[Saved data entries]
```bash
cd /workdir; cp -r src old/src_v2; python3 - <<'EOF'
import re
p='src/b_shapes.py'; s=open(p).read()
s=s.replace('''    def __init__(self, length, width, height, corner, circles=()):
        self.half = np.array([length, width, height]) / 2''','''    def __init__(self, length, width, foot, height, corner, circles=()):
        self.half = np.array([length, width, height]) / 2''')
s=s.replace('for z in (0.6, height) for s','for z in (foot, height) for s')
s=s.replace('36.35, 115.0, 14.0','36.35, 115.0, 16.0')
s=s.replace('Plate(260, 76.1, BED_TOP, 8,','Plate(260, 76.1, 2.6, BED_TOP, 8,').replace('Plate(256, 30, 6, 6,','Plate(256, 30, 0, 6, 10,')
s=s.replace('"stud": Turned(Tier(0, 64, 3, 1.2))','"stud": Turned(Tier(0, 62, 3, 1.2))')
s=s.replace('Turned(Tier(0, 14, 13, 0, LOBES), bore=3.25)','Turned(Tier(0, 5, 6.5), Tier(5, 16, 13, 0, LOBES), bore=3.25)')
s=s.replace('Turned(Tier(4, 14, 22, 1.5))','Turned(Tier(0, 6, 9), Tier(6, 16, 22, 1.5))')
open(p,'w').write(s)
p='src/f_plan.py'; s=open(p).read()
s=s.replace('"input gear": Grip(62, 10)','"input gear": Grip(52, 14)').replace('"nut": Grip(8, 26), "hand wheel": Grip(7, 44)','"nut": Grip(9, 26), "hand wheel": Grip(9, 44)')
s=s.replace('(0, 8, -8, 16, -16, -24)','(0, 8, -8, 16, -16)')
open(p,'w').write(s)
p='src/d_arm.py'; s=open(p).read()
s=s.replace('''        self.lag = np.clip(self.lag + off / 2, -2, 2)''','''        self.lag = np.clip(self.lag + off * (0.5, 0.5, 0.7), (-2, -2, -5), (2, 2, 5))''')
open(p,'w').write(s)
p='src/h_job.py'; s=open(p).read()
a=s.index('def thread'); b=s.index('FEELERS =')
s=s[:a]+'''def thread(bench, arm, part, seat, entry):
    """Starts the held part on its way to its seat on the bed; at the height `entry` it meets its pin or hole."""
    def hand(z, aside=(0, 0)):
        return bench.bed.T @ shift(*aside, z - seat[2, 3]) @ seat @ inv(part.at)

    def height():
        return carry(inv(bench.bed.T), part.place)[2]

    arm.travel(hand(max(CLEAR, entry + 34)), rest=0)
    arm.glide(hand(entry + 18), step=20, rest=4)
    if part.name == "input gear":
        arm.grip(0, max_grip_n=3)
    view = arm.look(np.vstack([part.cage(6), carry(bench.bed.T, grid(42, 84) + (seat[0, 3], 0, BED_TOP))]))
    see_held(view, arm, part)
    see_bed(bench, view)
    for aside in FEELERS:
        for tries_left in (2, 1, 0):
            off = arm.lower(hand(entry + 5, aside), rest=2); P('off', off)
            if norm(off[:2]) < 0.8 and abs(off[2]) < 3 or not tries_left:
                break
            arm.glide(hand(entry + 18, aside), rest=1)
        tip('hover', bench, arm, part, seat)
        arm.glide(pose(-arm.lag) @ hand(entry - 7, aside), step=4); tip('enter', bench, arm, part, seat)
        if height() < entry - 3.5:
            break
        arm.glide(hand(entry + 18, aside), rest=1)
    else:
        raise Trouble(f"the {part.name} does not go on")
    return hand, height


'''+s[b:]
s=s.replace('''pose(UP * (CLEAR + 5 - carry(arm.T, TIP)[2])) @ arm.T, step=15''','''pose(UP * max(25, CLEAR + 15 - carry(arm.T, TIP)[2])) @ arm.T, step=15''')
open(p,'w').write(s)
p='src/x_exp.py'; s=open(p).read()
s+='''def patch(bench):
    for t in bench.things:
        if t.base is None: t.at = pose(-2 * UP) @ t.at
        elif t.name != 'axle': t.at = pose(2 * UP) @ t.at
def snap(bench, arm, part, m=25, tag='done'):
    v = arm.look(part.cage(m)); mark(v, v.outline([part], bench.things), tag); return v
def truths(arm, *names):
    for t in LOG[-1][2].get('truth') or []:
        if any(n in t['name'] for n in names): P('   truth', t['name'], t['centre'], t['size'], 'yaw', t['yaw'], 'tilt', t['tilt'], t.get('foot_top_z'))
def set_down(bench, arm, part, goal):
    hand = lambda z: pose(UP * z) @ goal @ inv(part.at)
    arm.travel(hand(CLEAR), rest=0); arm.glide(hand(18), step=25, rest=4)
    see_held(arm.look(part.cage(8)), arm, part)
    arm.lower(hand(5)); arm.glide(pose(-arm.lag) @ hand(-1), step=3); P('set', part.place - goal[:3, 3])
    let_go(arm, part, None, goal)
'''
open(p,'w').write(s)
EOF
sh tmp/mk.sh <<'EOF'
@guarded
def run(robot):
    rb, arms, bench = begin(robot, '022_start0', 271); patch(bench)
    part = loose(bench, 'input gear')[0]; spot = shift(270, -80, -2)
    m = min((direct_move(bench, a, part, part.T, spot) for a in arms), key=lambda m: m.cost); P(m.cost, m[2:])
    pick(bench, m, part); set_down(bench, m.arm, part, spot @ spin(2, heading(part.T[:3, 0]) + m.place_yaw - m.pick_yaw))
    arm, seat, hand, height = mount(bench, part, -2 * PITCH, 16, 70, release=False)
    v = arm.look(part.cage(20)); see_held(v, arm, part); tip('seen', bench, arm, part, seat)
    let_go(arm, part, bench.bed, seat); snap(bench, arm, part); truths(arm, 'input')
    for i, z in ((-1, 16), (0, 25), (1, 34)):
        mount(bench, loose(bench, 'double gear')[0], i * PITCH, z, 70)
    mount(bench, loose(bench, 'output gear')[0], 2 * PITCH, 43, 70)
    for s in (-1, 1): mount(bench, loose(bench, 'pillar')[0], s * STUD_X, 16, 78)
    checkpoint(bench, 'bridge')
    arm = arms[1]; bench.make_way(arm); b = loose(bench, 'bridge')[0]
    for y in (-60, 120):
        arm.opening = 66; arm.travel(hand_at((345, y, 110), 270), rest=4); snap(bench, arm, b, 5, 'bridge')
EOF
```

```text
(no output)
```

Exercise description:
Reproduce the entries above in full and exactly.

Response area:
```bash
cd /workdir; cp -r src old/src_v2; python3 - <<'EOF'
import re
p='src/b_shapes.py'; s=open(p).read()
s=s.replace('''    def __init__(self, length, width, height, corner, circles=()):
        self.half = np.array([length, width, height]) / 2''','''    def __init__(self, length, width, foot, height, corner, circles=()):
        self.half = np.array([length, width, height]) / 2''')
s=s.replace('for z in (0.6, height) for s','for z in (foot, height) for s')
s=s.replace('36.35, 115.0, 14.0','36.35, 115.0, 16.0')
s=s.replace('Plate(260, 76.1, BED_TOP, 8,','Plate(260, 76.1, 2.6, BED_TOP, 8,').replace('Plate(256, 30, 6, 6,','Plate(256, 30, 0, 6, 10,')
s=s.replace('"stud": Turned(Tier(0, 64, 3, 1.2))','"stud": Turned(Tier(0, 62, 3, 1.2))')
s=s.replace('Turned(Tier(0, 14, 13, 0, LOBES), bore=3.25)','Turned(Tier(0, 5, 6.5), Tier(5, 16, 13, 0, LOBES), bore=3.25)')
s=s.replace('Turned(Tier(4, 14, 22, 1.5))','Turned(Tier(0, 6, 9), Tier(6, 16, 22, 1.5))')
open(p,'w').write(s)
p='src/f_plan.py'; s=open(p).read()
s=s.replace('"input gear": Grip(62, 10)','"input gear": Grip(52, 14)').replace('"nut": Grip(8, 26), "hand wheel": Grip(7, 44)','"nut": Grip(9, 26), "hand wheel": Grip(9, 44)')
s=s.replace('(0, 8, -8, 16, -16, -24)','(0, 8, -8, 16, -16)')
open(p,'w').write(s)
p='src/d_arm.py'; s=open(p).read()
s=s.replace('''        self.lag = np.clip(self.lag + off / 2, -2, 2)''','''        self.lag = np.clip(self.lag + off * (0.5, 0.5, 0.7), (-2, -2, -5), (2, 2, 5))''')
open(p,'w').write(s)
p='src/h_job.py'; s=open(p).read()
a=s.index('def thread'); b=s.index('FEELERS =')
s=s[:a]+'''def thread(bench, arm, part, seat, entry):
    """Starts the held part on its way to its seat on the bed; at the height `entry` it meets its pin or hole."""
    def hand(z, aside=(0, 0)):
        return bench.bed.T @ shift(*aside, z - seat[2, 3]) @ seat @ inv(part.at)

    def height():
        return carry(inv(bench.bed.T), part.place)[2]

    arm.travel(hand(max(CLEAR, entry + 34)), rest=0)
    arm.glide(hand(entry + 18), step=20, rest=4)
    if part.name == "input gear":
        arm.grip(0, max_grip_n=3)
    view = arm.look(np.vstack([part.cage(6), carry(bench.bed.T, grid(42, 84) + (seat[0, 3], 0, BED_TOP))]))
    see_held(view, arm, part)
    see_bed(bench, view)
    for aside in FEELERS:
        for tries_left in (2, 1, 0):
            off = arm.lower(hand(entry + 5, aside), rest=2); P('off', off)
            if norm(off[:2]) < 0.8 and abs(off[2]) < 3 or not tries_left:
                break
            arm.glide(hand(entry + 18, aside), rest=1)
        tip('hover', bench, arm, part, seat)
        arm.glide(pose(-arm.lag) @ hand(entry - 7, aside), step=4); tip('enter', bench, arm, part, seat)
        if height() < entry - 3.5:
            break
        arm.glide(hand(entry + 18, aside), rest=1)
    else:
        raise Trouble(f"the {part.name} does not go on")
    return hand, height


'''+s[b:]
s=s.replace('''pose(UP * (CLEAR + 5 - carry(arm.T, TIP)[2])) @ arm.T, step=15''','''pose(UP * max(25, CLEAR + 15 - carry(arm.T, TIP)[2])) @ arm.T, step=15''')
open(p,'w').write(s)
p='src/x_exp.py'; s=open(p).read()
s+='''def patch(bench):
    for t in bench.things:
        if t.base is None: t.at = pose(-2 * UP) @ t.at
        elif t.name != 'axle': t.at = pose(2 * UP) @ t.at
def snap(bench, arm, part, m=25, tag='done'):
    v = arm.look(part.cage(m)); mark(v, v.outline([part], bench.things), tag); return v
def truths(arm, *names):
    for t in LOG[-1][2].get('truth') or []:
        if any(n in t['name'] for n in names): P('   truth', t['name'], t['centre'], t['size'], 'yaw', t['yaw'], 'tilt', t['tilt'], t.get('foot_top_z'))
def set_down(bench, arm, part, goal):
    hand = lambda z: pose(UP * z) @ goal @ inv(part.at)
    arm.travel(hand(CLEAR), rest=0); arm.glide(hand(18), step=25, rest=4)
    see_held(arm.look(part.cage(8)), arm, part)
    arm.lower(hand(5)); arm.glide(pose(-arm.lag) @ hand(-1), step=3); P('set', part.place - goal[:3, 3])
    let_go(arm, part, None, goal)
'''
open(p,'w').write(s)
EOF
sh tmp/mk.sh <<'EOF'
@guarded
def run(robot):
    rb, arms, bench = begin(robot, '022_start0', 271); patch(bench)
    part = loose(bench, 'input gear')[0]; spot = shift(270, -80, -2)
    m = min((direct_move(bench, a, part, part.T, spot) for a in arms), key=lambda m: m.cost); P(m.cost, m[2:])
    pick(bench, m, part); set_down(bench, m.arm, part, spot @ spin(2, heading(part.T[:3, 0]) + m.place_yaw - m.pick_yaw))
    arm, seat, hand, height = mount(bench, part, -2 * PITCH, 16, 70, release=False)
    v = arm.look(part.cage(20)); see_held(v, arm, part); tip('seen', bench, arm, part, seat)
    let_go(arm, part, bench.bed, seat); snap(bench, arm, part); truths(arm, 'input')
    for i, z in ((-1, 16), (0, 25), (1, 34)):
        mount(bench, loose(bench, 'double gear')[0], i * PITCH, z, 70)
    mount(bench, loose(bench, 'output gear')[0], 2 * PITCH, 43, 70)
    for s in (-1, 1): mount(bench, loose(bench, 'pillar')[0], s * STUD_X, 16, 78)
    checkpoint(bench, 'bridge')
    arm = arms[1]; bench.make_way(arm); b = loose(bench, 'bridge')[0]
    for y in (-60, 120):
        arm.opening = 66; arm.travel(hand_at((345, y, 110), 270), rest=4); snap(bench, arm, b, 5, 'bridge')
EOF
```

```text
(no output)
```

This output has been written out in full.